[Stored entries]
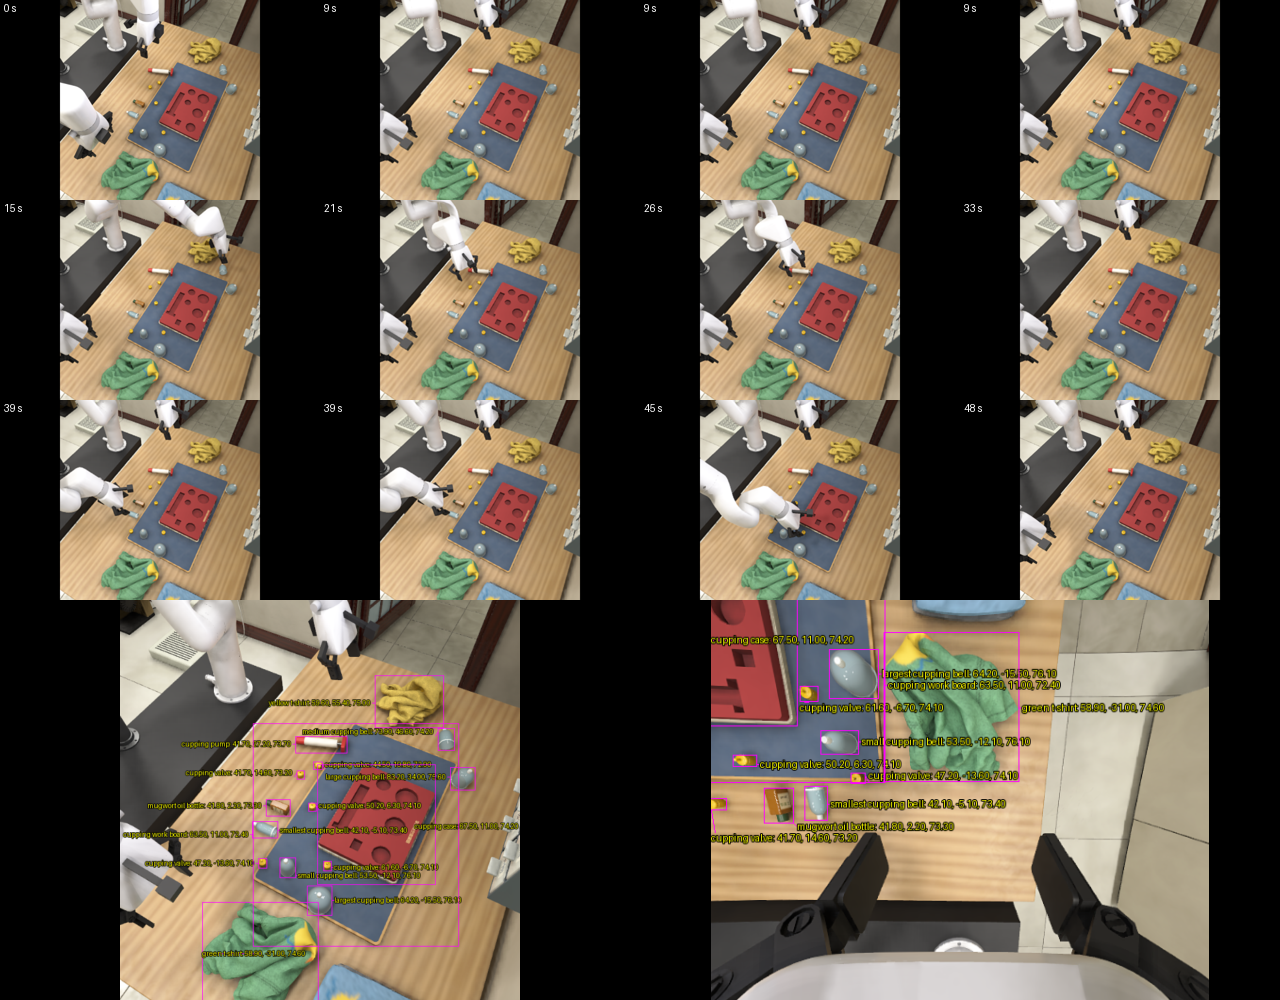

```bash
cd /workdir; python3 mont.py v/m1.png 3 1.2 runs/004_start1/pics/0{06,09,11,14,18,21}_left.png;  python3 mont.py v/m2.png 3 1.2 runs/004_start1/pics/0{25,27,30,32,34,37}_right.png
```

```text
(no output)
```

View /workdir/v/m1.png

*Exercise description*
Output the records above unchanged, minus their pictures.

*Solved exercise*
```bash
cd /workdir; python3 mont.py v/m1.png 3 1.2 runs/004_start1/pics/0{06,09,11,14,18,21}_left.png;  python3 mont.py v/m2.png 3 1.2 runs/004_start1/pics/0{25,27,30,32,34,37}_right.png
```

```text
(no output)
```

View /workdir/v/m1.png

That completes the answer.